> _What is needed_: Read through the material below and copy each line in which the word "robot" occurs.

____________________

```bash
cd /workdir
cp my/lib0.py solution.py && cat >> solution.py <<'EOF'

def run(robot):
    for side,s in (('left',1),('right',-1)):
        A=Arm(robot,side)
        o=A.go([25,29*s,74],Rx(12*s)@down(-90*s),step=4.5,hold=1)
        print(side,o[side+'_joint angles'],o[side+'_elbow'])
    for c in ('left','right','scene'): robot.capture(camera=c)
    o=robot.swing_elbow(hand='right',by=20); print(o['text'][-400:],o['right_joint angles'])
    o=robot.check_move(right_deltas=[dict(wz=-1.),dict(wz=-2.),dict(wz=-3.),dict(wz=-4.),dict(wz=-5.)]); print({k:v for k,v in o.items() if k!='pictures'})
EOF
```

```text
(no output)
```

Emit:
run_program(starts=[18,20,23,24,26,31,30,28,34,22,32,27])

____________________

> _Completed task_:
def run(robot):
        A=Arm(robot,side)
    for c in ('left','right','scene'): robot.capture(camera=c)
    o=robot.swing_elbow(hand='right',by=20); print(o['text'][-400:],o['right_joint angles'])
    o=robot.check_move(right_deltas=[dict(wz=-1.),dict(wz=-2.),dict(wz=-3.),dict(wz=-4.),dict(wz=-5.)]); print({k:v for k,v in o.items() if k!='pictures'})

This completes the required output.